Hauptlieferanten wichtiger Produkte (Anteil in Prozent) 1)

Rang

Produkt

2007

2010

2020

 Elektrische Maschinen, Apparate und Geräte 2)

1

China

12,1

12,4

19,1

2

Deutschland

15,4

17,8

12,0

3

Südkorea

1,4

0,0

7,5

Straßenfahrzeuge 3)

1

Deutschland

36,8

32,1

24,5

2

Italien

12,9

9,5

13,7

3

Tschechische Republik

3,8

2,3

10,1

NE-Metalle 4)

1

Deutschland

8,1

6,9

34,7

2

Italien

4,3

1,7

11,3

3

Griechenland

6,0

2,9

8,4

1) Anteile der größten Liefernationen bei den für Deutschland bedeutendsten Exportprodukten nach Serbien; 2) SITC-Gruppe 77; 3) SITC-Gruppe 78; 4) SITC-Gruppe 68Quelle: UN Comtrade

Serbien bietet Chancen für deutsche Einkäufer

Serbien und der gesamte westliche Balkan gewinnen als Sourcingmarkt für Deutschland an Bedeutung. Die Region liegt vor den Toren der EU und damit für den deutschen Mittelstand quasi vor der Haustür. Neben der geografischen Lage sprechen auch weitere Faktoren für den Westbalkan. Dazu gehören wettbewerbsfähige Lohnkosten, verfügbare Fachkräfte und eine starke industrielle Basis. Mit der Einkaufsinitiative Westbalkan hat die Bundesregierung 2015 sogar eine eigene Veranstaltung für die Region ins Leben gerufen. Diese findet seitdem jährlich statt. Dabei treffen deutsche Einkäufer auf Lieferanten aus der Region. Die Sourcingchancen auf dem Westbalkan reichen dabei von der Autoindustrie bis hin zur Landwirtschaft.
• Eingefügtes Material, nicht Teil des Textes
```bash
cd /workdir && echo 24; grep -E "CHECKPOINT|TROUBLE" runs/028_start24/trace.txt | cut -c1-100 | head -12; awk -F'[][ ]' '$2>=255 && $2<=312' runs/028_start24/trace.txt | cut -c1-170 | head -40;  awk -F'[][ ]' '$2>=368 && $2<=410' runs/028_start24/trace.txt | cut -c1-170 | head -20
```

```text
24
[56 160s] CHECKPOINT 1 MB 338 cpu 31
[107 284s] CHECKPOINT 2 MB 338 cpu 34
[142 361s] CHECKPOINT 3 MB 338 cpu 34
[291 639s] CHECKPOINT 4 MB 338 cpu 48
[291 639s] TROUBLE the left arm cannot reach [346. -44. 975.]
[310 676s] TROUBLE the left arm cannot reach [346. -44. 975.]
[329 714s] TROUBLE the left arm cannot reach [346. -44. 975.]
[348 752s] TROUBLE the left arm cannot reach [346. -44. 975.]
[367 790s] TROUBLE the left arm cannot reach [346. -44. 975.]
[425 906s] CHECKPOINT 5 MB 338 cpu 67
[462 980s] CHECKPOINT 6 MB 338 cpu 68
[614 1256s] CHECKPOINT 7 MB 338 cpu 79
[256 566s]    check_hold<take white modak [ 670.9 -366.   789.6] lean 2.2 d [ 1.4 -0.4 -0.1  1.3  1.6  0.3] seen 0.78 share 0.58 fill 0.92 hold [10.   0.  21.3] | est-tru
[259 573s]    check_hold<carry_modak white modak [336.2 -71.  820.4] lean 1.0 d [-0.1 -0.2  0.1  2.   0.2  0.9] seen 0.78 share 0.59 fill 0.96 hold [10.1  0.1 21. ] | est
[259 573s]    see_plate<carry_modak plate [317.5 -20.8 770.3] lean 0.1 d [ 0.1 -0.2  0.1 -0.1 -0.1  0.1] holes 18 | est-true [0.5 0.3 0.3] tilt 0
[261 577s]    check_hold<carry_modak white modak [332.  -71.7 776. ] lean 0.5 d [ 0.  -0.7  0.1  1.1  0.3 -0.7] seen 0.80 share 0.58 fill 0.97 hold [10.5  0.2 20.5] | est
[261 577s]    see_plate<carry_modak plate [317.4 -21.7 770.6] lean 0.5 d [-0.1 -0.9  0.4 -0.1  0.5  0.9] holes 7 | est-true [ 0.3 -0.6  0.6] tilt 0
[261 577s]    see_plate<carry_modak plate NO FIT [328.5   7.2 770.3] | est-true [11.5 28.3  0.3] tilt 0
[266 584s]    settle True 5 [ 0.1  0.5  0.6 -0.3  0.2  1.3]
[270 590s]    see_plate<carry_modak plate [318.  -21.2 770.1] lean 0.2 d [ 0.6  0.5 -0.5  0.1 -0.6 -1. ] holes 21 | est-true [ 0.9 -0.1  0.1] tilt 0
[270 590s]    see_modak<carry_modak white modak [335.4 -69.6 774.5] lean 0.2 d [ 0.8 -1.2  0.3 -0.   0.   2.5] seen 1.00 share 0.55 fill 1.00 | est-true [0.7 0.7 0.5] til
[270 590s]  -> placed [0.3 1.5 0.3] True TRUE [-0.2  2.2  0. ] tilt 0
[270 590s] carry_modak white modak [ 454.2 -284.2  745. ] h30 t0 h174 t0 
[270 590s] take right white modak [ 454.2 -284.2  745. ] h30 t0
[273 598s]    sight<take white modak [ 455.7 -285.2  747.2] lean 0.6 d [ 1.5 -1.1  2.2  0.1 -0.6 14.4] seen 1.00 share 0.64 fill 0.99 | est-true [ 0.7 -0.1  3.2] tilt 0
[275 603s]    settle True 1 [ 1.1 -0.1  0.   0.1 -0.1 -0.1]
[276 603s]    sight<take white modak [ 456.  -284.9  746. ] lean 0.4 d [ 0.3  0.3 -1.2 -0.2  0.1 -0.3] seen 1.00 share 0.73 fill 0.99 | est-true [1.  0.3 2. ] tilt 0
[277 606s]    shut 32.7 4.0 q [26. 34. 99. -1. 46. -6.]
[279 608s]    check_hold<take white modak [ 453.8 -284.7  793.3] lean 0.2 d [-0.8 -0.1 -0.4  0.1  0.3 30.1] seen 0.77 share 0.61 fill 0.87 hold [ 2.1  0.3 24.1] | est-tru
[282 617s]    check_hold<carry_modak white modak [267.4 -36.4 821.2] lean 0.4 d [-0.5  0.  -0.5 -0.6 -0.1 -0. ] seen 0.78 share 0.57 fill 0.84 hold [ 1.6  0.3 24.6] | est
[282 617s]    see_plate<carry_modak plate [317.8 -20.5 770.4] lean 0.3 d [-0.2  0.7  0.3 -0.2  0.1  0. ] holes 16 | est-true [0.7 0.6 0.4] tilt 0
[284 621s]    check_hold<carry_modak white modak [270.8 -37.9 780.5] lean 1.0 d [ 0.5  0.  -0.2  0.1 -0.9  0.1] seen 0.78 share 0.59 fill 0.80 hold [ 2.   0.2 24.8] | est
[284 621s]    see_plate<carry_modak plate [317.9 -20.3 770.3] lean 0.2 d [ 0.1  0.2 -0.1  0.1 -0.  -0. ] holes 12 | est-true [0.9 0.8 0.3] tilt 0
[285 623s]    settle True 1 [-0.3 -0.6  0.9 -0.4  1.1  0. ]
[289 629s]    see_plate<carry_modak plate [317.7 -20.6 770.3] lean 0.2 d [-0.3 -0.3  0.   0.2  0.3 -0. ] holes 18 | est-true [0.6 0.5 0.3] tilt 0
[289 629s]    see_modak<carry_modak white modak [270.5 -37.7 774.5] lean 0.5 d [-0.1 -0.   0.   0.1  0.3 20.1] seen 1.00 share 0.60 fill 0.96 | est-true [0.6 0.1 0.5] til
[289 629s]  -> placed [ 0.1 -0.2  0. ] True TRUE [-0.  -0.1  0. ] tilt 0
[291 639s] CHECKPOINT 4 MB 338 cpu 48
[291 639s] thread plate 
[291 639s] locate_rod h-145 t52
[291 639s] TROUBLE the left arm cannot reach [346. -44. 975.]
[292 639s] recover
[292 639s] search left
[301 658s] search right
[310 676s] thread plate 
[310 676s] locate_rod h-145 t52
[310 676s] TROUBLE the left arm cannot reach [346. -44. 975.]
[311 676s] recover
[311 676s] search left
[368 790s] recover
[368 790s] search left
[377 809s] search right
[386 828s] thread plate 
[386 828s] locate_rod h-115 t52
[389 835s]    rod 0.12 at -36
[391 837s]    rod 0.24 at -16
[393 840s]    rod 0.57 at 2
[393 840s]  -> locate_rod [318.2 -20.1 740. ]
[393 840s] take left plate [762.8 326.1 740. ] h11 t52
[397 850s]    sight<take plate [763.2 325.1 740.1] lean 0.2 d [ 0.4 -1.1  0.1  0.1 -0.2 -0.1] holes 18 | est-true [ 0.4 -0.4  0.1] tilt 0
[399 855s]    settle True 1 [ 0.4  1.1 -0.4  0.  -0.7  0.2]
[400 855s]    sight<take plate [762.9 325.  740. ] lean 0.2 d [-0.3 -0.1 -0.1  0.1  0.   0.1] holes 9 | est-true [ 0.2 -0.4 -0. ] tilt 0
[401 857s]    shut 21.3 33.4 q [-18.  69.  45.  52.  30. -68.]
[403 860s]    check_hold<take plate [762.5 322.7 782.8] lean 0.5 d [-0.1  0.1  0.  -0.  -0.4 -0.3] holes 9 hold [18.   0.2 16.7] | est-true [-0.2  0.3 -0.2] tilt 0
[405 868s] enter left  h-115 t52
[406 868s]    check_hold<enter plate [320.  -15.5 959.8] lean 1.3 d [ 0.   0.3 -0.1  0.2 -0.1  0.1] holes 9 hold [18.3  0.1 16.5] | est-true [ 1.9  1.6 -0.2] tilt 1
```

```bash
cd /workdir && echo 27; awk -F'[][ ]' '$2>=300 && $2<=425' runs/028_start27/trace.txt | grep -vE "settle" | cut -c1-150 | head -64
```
Auch für strategisch wichtige Rohstoffe könnte Serbien an Bedeutung gewinnen: In Westserbien befindet sich die Jadar-Mine. Dort sollen die größten Lithiumvorkommen Europas liegen. Der Bergbaukonzern Rio Tinto hatte die Erschließung vorangetrieben. Mit dem Vorkommen in Jadar könnten laut Rio Tinto rund 1 Million Elektrofahrzeuge angetrieben werden. Nach Umweltprotesten kam das Projekt nun zum Erliegen. Wie es weitergeht, ist offen.